Knibb told her team she was done—she couldn’t finish. Moments later, medics rushed in. She was lifted into an ambulance and taken to the medical tent. There, doctors ran her labs: electrolytes, glucose, sodium—all perfect. They checked her core sensor again: 104.2 °F, a full 30 minutes after she’d stopped. By definition, a heat stroke.
After the Finish Line
When the noise faded, Knibb didn’t see defeat; she saw clarity. “If you told me I could either win Kona or keep my career, I’d choose my career every time,” she said. “That day just confirmed how much I love what I do.”
She’s already focused on 2026—what she calls her bonus year. The women’s championship was originally scheduled to return to Nice, France, but Ironman reversed course, bringing it back to Kona. “We get a bonus year,” she said. “It’s less than 50 weeks away. Time to get ready.”
Knibb’s takeaway from Kona can’t be measured by finish lines. “I didn’t think I was tough enough,” she said. “But I found out I can literally push myself to the edge. That’s kind of cool.”
Fueling Taylor’s Kona
Everything Taylor Knibb used to power 8 hours on triathlon’s toughest stage.
Taylor Knibb’s race in Kona didn’t end because of nutrition. Her fueling was flawless—something confirmed later in the medical tent, where doctors told her every lab number looked perfect: glucose, sodium, and electrolytes all right on target.

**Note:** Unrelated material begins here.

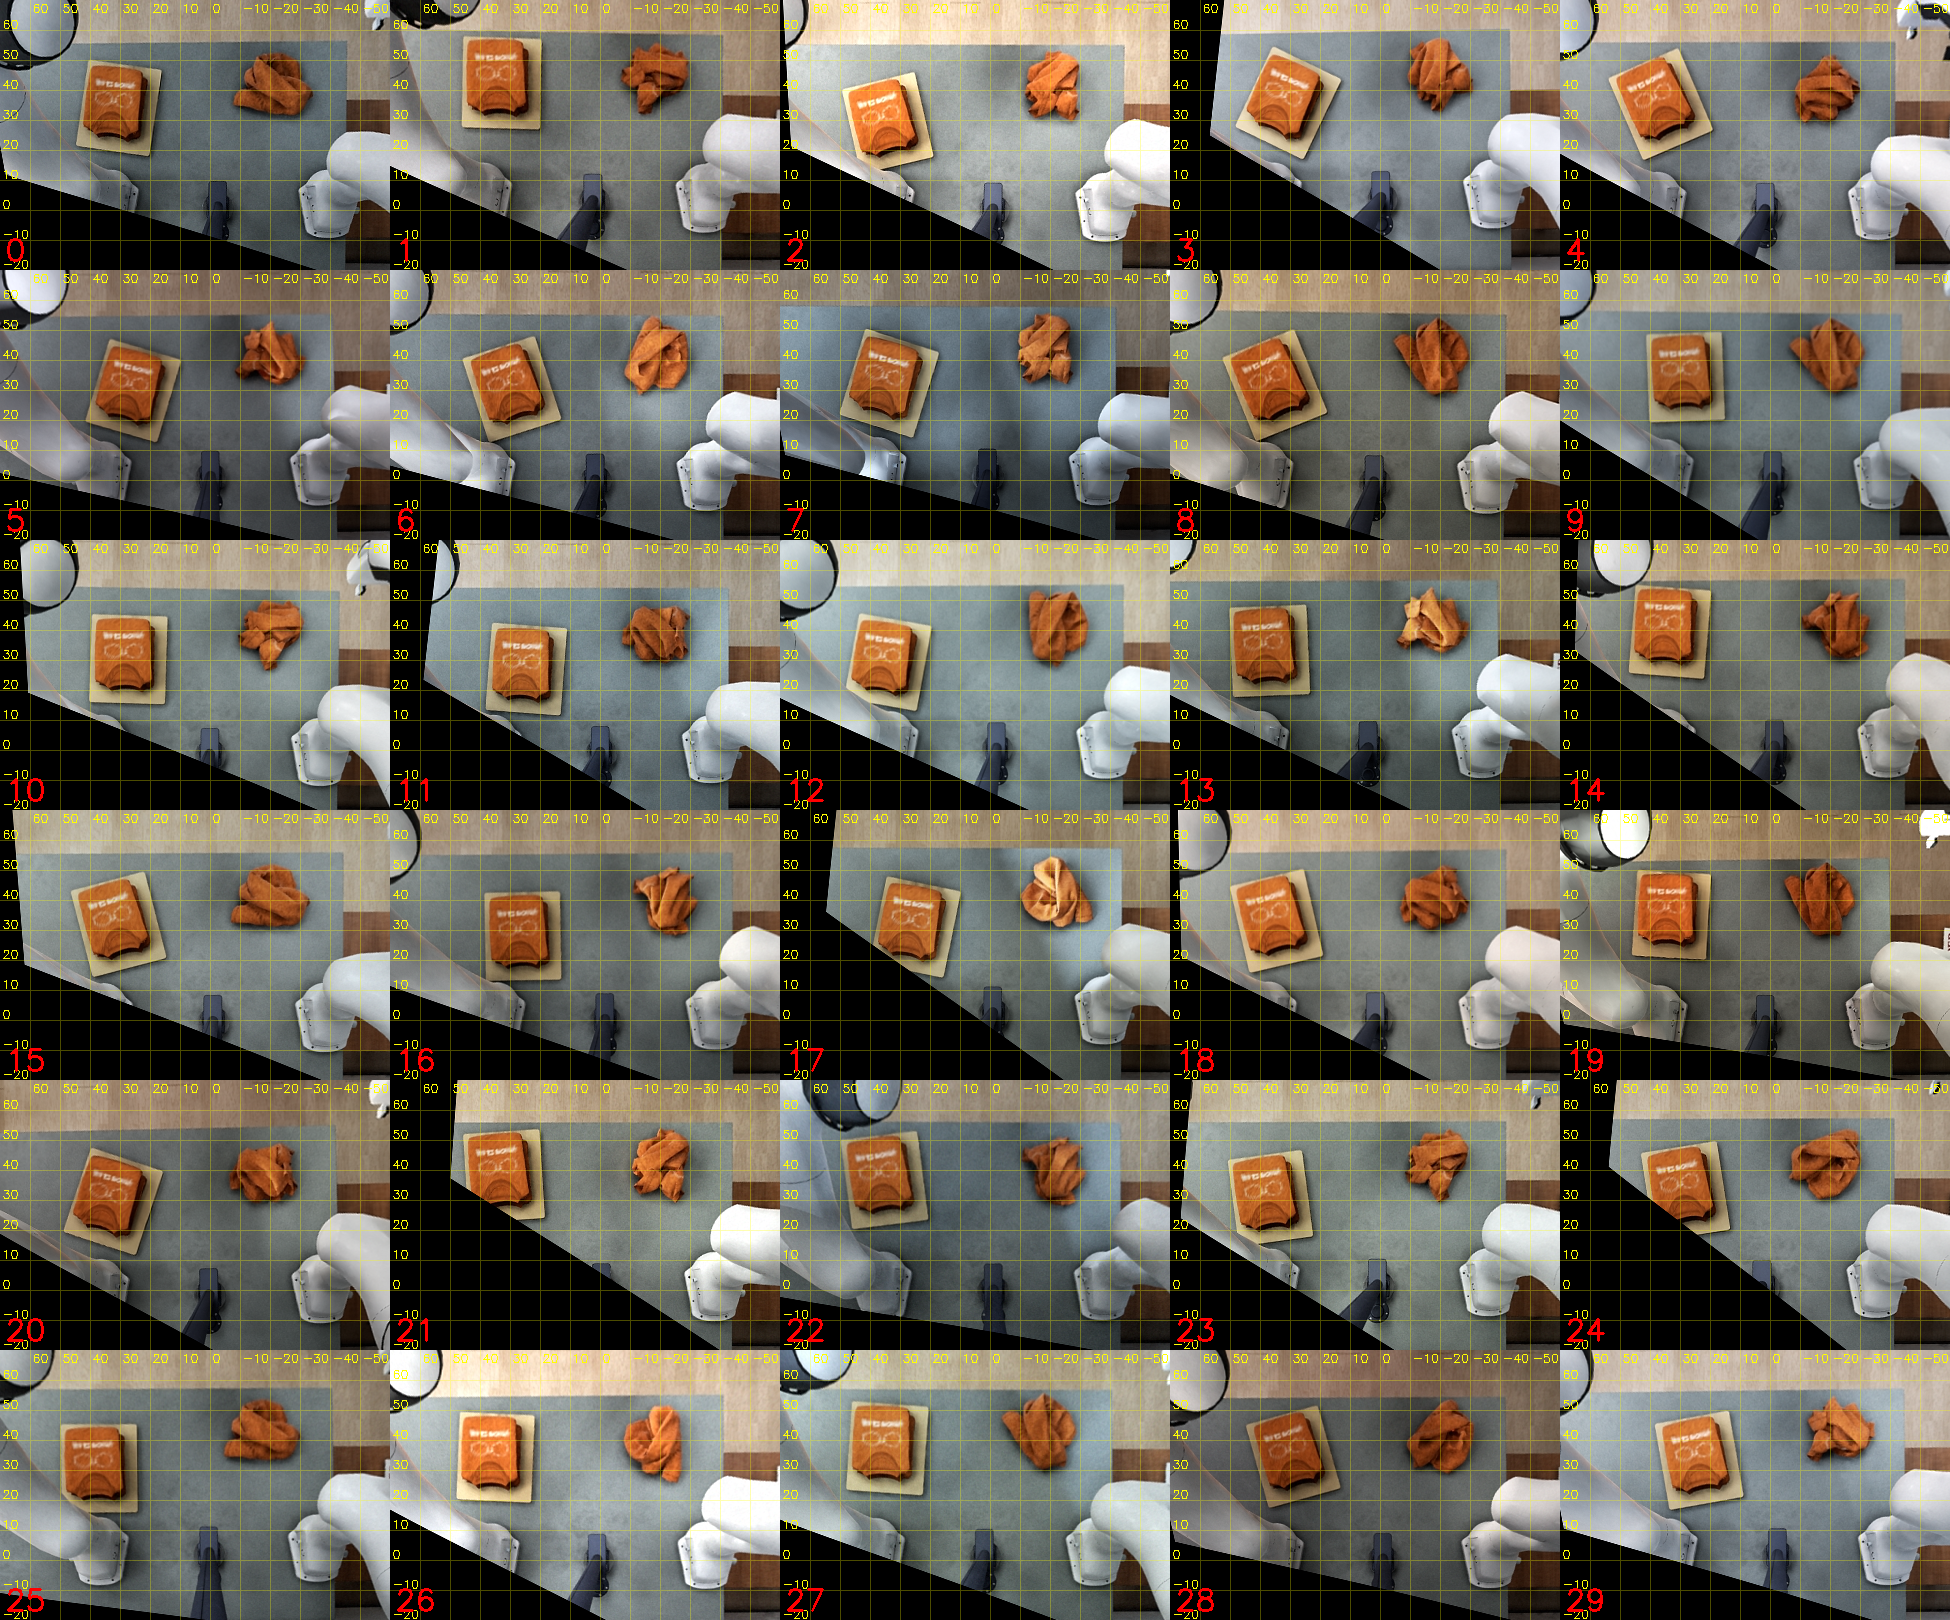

Knibb followed a data-driven plan built entirely around The Feed’s products and her own physiology. Here’s how she fueled the day:
Breakfast (3 hrs before start)
100 g cooked white rice
Pre-Swim (15 min before start)
1 × 750 ml bottle of Skratch Labs Superfuel Drink Mix with 100 g carbohydrates + 1,500 mg sodium → Blended with Skratch Labs Hydration Booster to match blood salinity for faster absorption
Bike – 112 miles
7 bottles total → 5.5 liters of fluid → 540 g carbohydrates → 4,800 mg sodium
Mostly Skratch Labs Superfuel, with two bottles of Skratch Labs Drink Mix (Lemon Lime) for variety
Run – 26.2 miles
4 bottles of 500 ml each → 30 g carbohydrates + 400 mg sodium per bottle
All liquid fuel—no gels—to avoid gut stress in the heat
Totals
≈ 6,300 mg sodium
≈ 640 g carbohydrates
≈ 6 liters fluid
Thirty minutes after collapsing, Knibb’s core-temperature reading still showed 104.2 °F, but her fueling numbers were textbook perfect. “It’s comforting,” she said. “It means I did everything right that I could control.”
Knibb plans to use the same fueling framework next season, fine-tuning for Kona’s heat and humidity—but not changing what worked. “Fueling wasn’t the problem,” she said. “The island was.”